Conversion therapy, sometimes known as reparative therapy or ex-gay therapy, is the discredited practice of trying to change someone’s sexual orientation or gender identity. There’s no dispute in the mainstream medical community that conversion therapy doesn’t work. In fact, it can cause serious harm. Conversion therapy can be a traumatic experience that inflicts long-lasting scars. It can make people—especially young people—more vulnerable to depression, substance abuse and other long-term health problems, often leading to tragic results.

SAMHSA makes it clear that the problem isn’t the gender identities of trans youth—it’s the rejection and discrimination many of them face. Rather than forcing them to suppress who they are, their families and healthcare providers need to create an environment where they can feel supported and accepted. The report explains how parents, school officials and health care providers can provide trans youth with the social support and affirmation they need, recognizing that this support is “a life-changing and potentially life-saving intervention.” SAMHSA also joins numerous medical organizations that recognize that transgender youth need affirmative care.
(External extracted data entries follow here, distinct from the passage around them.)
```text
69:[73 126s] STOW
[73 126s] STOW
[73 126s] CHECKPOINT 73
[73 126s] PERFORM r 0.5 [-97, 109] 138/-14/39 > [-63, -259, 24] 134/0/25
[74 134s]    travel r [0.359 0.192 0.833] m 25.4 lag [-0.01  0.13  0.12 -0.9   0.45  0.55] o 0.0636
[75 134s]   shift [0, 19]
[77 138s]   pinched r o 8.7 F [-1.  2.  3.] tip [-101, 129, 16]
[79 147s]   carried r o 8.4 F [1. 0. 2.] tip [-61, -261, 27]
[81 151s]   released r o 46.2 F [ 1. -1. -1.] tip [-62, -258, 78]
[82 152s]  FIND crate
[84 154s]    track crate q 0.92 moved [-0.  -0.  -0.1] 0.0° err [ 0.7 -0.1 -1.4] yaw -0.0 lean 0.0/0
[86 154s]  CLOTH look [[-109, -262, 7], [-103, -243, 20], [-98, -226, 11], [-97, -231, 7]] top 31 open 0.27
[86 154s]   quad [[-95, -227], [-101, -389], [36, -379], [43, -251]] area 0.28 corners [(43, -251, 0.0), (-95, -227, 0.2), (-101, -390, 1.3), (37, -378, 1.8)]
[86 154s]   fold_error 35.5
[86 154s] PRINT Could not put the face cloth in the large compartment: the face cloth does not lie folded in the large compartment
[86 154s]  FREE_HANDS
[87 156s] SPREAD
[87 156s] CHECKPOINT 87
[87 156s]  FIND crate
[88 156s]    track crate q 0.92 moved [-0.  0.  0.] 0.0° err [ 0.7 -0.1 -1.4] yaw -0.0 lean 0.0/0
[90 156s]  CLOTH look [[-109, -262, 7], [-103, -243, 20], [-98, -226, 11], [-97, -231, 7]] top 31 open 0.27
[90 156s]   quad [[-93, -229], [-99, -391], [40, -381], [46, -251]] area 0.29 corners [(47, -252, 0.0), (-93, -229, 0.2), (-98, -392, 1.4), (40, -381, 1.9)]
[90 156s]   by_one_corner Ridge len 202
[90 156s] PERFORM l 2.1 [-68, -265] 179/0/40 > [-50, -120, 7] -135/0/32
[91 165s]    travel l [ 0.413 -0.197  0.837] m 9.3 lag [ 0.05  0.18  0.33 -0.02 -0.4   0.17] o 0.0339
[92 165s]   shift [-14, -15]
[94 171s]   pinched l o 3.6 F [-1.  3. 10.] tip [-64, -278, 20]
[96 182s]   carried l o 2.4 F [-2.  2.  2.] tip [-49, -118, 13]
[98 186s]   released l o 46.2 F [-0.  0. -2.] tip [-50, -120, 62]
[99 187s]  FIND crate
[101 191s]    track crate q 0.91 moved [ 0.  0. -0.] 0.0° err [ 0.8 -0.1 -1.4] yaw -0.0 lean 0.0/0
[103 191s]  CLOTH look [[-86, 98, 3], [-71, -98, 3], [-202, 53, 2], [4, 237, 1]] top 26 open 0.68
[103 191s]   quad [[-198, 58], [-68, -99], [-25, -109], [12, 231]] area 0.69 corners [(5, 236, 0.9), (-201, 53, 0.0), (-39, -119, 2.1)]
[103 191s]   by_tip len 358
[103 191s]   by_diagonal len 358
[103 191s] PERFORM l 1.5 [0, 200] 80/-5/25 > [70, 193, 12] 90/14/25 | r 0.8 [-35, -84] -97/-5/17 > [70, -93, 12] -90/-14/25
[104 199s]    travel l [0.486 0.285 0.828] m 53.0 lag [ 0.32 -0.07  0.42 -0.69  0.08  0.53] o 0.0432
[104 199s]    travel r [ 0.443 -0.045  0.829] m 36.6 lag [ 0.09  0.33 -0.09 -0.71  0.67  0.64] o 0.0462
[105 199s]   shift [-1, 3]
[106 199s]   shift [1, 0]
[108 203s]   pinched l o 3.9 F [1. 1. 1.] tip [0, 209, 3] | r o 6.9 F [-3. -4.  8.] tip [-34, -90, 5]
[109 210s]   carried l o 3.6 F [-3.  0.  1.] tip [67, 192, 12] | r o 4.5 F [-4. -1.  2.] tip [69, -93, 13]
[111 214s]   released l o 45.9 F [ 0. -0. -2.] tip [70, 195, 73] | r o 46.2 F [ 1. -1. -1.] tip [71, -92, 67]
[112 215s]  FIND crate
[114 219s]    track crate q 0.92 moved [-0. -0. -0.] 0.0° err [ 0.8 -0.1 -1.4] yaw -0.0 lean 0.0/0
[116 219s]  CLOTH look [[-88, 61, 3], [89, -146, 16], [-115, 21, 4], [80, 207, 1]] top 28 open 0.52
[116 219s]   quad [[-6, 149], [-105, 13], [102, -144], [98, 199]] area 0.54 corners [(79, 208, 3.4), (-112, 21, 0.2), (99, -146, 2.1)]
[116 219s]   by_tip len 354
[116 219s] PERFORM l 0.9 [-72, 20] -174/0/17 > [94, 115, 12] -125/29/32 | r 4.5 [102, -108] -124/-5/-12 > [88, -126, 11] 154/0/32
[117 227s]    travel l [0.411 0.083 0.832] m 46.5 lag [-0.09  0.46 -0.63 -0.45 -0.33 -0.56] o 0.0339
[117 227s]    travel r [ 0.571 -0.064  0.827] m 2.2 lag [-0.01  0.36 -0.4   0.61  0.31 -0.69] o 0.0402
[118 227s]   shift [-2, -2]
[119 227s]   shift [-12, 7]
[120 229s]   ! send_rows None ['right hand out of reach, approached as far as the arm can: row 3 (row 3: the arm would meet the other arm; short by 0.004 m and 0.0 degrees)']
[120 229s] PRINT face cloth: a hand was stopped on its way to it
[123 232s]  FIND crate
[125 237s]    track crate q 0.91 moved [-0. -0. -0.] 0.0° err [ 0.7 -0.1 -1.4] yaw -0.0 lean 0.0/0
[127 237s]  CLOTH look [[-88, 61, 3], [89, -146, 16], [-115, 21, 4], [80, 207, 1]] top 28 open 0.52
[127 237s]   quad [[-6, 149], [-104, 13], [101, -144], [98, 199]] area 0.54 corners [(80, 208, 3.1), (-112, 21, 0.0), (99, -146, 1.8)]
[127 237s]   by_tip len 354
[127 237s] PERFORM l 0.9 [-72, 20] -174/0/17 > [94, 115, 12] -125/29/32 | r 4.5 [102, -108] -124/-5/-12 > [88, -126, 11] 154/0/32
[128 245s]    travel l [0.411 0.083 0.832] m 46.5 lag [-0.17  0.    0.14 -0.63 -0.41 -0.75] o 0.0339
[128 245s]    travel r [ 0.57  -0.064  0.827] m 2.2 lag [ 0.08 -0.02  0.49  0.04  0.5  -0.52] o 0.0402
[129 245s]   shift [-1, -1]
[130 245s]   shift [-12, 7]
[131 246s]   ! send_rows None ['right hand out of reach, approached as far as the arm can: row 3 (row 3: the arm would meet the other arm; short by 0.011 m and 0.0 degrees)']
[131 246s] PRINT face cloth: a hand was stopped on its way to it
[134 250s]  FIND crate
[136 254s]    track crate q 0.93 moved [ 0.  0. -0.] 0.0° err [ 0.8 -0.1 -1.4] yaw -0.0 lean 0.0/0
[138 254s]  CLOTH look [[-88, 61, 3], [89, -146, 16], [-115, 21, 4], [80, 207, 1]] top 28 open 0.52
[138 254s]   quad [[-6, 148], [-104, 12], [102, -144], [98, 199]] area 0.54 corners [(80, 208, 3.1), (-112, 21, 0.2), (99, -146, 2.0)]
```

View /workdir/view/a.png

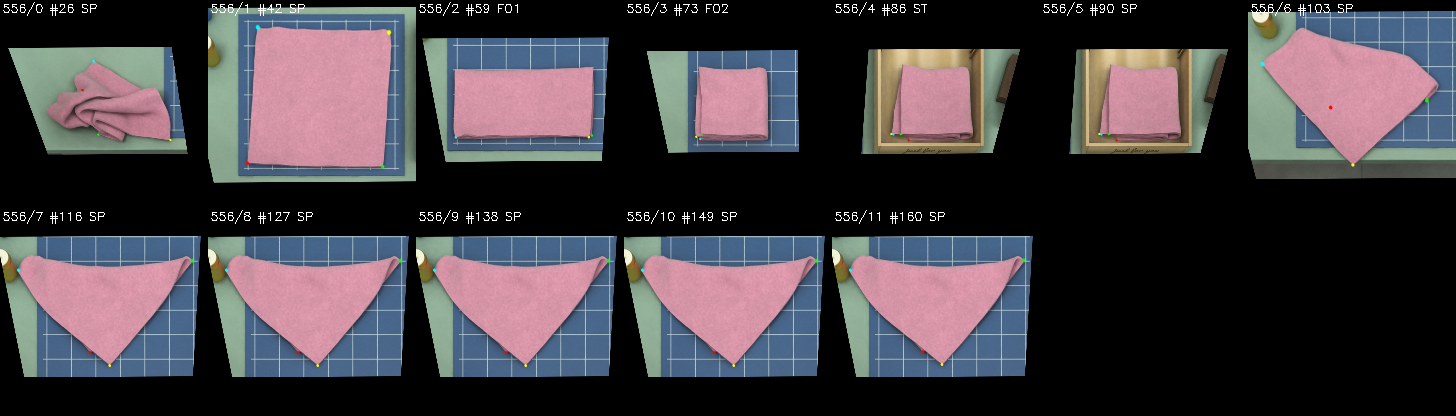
That can include a support network to help them transition socially, the medical interventions that are right for them, and therapy to promote resilience in the face of stigma and discrimination.

Building on earlier position statements from health professional associations, the SAMHSA report contains important Statements of Professional Consensus  developed by an American Psychological Association expert panel. The statements recognize that diversity in sexual orientation and gender identity “are a part of the normal spectrum of human diversity,” that no research indicates that any intervention can change them, and that attempts to do so “are coercive, can be harmful, and should not be part of behavioral health treatments.” The statements continue to say that it is “clinically inappropriate” for behavioral health professionals to try to change a young person’s gender identity, gender expression or sexual identity.

Instead, the consensus statements say therapy should focus on supporting young people explore their identities, helping them deal with distress and stigma, and improve their support network in their communities and at home, as well as supporting social transition and medical intervention when appropriate. And the statements conclude that withholding medical interventions such as puberty suppression, hormone therapy, or surgeries for some older teens, when those interventions are clinically appropriate, “prolongs gender dysphoria and exacerbates emotional distress.”

Four states and the District of Columbia have passed laws banning conversion therapy for minors, and many similar conversion therapy bills have been introduced at the state and federal levels. By taking a stand against conversion therapy, the Obama administration has provided an opportunity to expand the reach of these laws and help protect trans youth from suffering the harms of this practice in the future.